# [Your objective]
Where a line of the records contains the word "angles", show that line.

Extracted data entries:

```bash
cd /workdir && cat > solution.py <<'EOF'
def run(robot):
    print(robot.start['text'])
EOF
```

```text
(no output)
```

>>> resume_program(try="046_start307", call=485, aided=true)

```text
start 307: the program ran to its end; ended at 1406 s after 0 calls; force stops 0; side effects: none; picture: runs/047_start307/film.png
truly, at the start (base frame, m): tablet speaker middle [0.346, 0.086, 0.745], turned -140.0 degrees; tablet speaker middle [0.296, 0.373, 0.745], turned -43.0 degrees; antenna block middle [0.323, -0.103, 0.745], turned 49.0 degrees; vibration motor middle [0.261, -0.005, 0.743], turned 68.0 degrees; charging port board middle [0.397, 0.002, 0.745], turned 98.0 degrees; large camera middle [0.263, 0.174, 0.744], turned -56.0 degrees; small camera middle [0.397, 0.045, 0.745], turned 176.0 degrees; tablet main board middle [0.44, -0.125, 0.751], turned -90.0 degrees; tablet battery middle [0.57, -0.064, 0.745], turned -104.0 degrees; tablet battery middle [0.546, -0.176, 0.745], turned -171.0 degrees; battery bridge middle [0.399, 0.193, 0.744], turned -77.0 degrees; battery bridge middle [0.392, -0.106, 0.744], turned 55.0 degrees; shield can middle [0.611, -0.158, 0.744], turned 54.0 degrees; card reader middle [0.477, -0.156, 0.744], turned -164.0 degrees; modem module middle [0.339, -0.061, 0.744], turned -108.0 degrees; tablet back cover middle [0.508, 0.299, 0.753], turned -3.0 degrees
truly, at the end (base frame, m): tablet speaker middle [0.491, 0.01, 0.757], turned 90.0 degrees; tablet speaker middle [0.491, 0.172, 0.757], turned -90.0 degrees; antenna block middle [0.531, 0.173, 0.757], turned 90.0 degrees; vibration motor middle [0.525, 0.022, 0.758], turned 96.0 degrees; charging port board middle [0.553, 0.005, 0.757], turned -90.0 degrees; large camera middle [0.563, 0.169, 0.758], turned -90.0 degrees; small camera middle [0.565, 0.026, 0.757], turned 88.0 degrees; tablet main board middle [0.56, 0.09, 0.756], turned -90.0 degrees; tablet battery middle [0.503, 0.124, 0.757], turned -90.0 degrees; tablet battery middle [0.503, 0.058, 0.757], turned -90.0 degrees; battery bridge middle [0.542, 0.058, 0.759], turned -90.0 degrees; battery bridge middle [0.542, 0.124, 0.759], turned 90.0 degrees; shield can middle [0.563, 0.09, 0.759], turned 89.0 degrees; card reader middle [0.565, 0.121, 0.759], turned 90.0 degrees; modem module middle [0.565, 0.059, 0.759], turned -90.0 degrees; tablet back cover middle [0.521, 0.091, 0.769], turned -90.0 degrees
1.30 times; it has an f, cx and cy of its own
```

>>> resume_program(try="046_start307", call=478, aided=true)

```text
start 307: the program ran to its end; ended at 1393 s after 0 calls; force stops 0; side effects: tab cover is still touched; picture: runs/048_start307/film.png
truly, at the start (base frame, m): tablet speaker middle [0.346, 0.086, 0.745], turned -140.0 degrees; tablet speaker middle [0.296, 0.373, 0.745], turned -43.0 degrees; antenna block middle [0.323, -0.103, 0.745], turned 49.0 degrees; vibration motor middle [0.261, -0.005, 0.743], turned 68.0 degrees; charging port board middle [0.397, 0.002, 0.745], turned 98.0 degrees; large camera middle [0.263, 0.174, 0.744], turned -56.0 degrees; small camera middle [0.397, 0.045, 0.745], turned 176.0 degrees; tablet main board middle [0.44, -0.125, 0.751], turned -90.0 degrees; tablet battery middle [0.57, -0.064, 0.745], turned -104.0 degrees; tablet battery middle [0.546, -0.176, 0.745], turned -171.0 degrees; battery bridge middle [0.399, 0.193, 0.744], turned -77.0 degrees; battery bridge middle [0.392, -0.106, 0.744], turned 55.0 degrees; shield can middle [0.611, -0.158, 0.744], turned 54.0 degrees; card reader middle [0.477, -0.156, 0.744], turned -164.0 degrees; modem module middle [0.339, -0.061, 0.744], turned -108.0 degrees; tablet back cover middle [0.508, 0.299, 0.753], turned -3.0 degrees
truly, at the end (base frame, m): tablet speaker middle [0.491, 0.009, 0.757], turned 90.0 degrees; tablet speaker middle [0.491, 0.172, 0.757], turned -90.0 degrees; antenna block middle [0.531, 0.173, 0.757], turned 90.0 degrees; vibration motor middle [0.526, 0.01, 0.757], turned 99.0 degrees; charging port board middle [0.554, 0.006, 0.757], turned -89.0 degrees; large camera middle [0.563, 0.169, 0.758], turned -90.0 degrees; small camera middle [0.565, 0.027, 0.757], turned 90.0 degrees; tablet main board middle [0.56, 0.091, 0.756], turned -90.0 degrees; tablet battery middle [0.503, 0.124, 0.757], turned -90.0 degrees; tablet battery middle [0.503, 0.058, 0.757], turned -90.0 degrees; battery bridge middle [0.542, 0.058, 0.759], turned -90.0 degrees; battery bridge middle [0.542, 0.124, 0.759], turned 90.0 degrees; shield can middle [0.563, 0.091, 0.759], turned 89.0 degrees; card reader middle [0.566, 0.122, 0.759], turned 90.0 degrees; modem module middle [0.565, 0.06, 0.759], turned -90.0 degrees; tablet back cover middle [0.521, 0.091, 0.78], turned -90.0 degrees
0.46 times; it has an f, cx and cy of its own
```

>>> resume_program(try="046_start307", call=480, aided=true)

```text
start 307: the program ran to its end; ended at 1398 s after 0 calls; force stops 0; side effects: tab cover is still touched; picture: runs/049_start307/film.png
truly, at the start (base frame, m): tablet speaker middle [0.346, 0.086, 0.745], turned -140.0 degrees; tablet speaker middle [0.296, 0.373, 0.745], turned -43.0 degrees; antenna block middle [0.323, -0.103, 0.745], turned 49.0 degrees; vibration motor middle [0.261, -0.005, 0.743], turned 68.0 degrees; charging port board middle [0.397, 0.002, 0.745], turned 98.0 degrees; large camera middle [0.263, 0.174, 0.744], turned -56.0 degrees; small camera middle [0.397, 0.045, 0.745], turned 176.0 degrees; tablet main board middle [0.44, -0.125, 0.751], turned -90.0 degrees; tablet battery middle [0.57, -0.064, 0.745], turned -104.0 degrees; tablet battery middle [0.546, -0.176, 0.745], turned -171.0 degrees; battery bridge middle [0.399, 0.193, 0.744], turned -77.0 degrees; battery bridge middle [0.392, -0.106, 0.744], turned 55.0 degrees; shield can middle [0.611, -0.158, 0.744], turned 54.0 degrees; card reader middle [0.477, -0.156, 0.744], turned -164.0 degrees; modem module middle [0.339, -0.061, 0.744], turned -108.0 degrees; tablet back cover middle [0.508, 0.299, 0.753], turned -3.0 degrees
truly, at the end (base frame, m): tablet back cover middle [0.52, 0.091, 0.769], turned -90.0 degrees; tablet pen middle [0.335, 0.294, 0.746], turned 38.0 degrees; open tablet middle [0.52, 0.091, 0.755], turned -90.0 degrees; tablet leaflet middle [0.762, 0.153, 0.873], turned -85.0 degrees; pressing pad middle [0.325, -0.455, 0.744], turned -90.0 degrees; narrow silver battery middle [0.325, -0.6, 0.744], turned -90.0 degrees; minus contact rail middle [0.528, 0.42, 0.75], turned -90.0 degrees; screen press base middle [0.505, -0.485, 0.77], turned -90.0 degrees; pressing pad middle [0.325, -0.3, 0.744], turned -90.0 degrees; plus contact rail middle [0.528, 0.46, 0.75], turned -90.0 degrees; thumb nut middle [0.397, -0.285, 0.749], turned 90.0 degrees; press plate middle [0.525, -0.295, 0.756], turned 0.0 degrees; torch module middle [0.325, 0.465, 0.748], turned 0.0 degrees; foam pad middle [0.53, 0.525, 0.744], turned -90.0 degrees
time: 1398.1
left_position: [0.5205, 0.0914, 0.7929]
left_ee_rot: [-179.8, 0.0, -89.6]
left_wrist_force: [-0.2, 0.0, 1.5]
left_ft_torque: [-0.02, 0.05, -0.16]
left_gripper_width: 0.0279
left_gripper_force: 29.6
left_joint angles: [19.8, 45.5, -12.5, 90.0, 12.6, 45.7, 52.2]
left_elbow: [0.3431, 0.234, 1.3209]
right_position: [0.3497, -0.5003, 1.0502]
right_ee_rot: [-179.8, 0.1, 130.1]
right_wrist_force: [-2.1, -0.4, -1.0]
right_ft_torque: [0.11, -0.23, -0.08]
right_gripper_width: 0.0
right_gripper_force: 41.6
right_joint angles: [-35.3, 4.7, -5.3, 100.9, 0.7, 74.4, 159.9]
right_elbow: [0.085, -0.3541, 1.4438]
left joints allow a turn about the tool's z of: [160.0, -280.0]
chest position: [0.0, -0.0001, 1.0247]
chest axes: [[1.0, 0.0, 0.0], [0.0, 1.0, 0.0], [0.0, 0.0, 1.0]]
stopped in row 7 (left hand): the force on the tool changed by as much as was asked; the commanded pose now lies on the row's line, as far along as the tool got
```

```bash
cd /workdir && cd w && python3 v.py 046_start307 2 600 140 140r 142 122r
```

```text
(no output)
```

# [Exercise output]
left_joint angles: [19.8, 45.5, -12.5, 90.0, 12.6, 45.7, 52.2]
right_joint angles: [-35.3, 4.7, -5.3, 100.9, 0.7, 74.4, 159.9]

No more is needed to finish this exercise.